Justice was much more swift in those days, and Violet’s need for vengeance still felt fresh when the accused murderer’s trial began. On that first day, she waited from daybreak in her Sunday best, complete with straw hat and white gloves, for a seat in the gallery. Finally, around eight o’clock, the bailiff let in 70 people, counting them off one by one. She was the first. While milling about the halls of the courthouse, waiting for courtroom doors to open, she paced. Looking over, she saw a “well barbered” young man in a suit sitting on a bench, so she went over to ask if he had the time. He answered her “very politely,” she would say afterward, and lifted his hand to check his wristwatch. That was when she noticed the shackles on his wrists. Here sat the murderer of her beloved Bud. He appeared to be, not some raving monster, but a handsome, polite young man. His guilt, frankly, could not be denied. He’d done the deed in front of dozens of witnesses in a drunken brawl. Yet, he was someone’s brother, someone’s son.

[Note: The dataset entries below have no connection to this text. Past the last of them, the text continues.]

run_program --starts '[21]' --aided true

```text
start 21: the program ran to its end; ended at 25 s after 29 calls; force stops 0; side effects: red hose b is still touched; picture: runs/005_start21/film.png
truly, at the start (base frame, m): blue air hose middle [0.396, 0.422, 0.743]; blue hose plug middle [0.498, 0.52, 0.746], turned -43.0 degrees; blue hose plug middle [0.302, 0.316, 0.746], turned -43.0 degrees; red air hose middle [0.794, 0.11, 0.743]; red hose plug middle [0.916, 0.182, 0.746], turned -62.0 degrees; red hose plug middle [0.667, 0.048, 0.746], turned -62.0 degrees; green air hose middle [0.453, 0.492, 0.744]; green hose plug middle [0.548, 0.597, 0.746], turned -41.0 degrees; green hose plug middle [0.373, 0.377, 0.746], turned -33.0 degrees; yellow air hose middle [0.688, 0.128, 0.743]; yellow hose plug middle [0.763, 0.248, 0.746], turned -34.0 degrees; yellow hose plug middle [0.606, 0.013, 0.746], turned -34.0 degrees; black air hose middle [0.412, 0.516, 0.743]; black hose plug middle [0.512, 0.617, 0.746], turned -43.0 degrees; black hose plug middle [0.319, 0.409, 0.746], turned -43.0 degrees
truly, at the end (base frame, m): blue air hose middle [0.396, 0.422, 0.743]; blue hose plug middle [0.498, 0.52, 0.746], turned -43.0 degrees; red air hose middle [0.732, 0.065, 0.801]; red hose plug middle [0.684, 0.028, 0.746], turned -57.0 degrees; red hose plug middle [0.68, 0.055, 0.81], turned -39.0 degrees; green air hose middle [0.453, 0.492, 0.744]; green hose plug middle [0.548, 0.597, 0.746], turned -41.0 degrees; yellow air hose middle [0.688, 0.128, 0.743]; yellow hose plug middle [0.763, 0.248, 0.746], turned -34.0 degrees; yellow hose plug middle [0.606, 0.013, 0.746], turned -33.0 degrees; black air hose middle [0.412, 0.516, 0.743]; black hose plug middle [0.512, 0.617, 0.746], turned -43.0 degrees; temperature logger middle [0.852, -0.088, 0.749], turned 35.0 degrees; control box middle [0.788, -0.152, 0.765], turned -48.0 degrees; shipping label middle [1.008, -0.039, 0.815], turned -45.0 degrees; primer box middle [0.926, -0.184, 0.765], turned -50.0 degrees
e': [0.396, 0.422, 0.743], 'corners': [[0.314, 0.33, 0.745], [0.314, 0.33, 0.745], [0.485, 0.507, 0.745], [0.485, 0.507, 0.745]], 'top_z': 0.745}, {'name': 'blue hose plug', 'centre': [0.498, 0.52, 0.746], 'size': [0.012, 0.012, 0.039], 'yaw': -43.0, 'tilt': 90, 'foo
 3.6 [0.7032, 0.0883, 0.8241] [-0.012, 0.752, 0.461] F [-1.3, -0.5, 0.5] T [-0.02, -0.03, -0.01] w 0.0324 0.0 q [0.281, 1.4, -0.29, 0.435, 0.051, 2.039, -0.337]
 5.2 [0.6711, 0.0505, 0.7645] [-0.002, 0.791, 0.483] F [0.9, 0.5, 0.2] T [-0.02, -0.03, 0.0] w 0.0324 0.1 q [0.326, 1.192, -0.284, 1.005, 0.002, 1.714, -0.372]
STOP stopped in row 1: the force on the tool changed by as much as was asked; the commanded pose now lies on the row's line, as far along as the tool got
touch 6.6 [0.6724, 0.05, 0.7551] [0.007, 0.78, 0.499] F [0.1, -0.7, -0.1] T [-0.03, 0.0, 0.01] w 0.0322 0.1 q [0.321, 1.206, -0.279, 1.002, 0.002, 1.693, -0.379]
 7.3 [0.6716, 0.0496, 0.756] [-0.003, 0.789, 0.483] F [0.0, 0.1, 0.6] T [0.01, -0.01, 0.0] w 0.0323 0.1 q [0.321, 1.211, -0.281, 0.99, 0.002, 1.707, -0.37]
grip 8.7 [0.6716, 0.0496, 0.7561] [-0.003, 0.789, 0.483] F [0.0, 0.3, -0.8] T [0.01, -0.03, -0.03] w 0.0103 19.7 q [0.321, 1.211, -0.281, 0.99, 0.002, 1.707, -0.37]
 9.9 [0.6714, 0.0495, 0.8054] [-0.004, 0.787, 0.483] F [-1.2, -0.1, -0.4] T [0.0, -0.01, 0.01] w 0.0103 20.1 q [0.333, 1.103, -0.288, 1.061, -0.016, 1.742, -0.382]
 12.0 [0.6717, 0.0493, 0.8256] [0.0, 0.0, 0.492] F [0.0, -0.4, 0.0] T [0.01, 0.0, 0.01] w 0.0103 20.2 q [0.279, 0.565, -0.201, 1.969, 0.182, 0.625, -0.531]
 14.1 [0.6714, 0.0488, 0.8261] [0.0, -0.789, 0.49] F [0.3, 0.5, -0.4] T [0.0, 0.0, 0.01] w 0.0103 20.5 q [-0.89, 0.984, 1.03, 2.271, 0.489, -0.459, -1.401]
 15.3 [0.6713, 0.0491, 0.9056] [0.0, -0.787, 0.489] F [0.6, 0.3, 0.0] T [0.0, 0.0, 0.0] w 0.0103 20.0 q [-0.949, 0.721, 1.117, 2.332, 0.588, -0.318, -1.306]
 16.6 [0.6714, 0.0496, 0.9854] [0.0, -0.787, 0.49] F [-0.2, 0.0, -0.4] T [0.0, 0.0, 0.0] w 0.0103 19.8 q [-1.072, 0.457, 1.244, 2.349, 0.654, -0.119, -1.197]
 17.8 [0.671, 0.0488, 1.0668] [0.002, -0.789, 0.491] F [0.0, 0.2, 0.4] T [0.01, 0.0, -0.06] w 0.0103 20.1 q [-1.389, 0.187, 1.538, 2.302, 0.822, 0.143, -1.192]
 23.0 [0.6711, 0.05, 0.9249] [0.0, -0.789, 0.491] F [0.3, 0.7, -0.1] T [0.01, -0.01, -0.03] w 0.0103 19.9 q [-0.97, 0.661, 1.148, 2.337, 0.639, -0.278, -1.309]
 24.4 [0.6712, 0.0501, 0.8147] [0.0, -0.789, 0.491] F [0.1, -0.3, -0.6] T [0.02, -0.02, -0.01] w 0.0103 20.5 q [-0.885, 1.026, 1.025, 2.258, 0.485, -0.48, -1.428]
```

My grandmother did not attend the trial, after all. She walked home, and along the way she began to pray—as she had not done in her anger and grief. Soon, she found herself praying that Bud’s murderer would not hang.
He did. His was the last hanging in that county. Times were changing. Justice became less swift but, hopefully, more sure. And my grandmother learned something about forgiveness and God’s grace that she would teach each of her children and grandchildren, in turn.
When I was nine, my grandmother gently led me to the Lord. Later that year, when I was hospitalized with Rheumatic Fever, she told me why her hair was thin. When my first husband died, leaving me a widowed mother at 23, only two months after my grandfather went to sleep and woke in Heaven, she held my hand and wiped my tears and helped me believe that God had a purpose and a reason.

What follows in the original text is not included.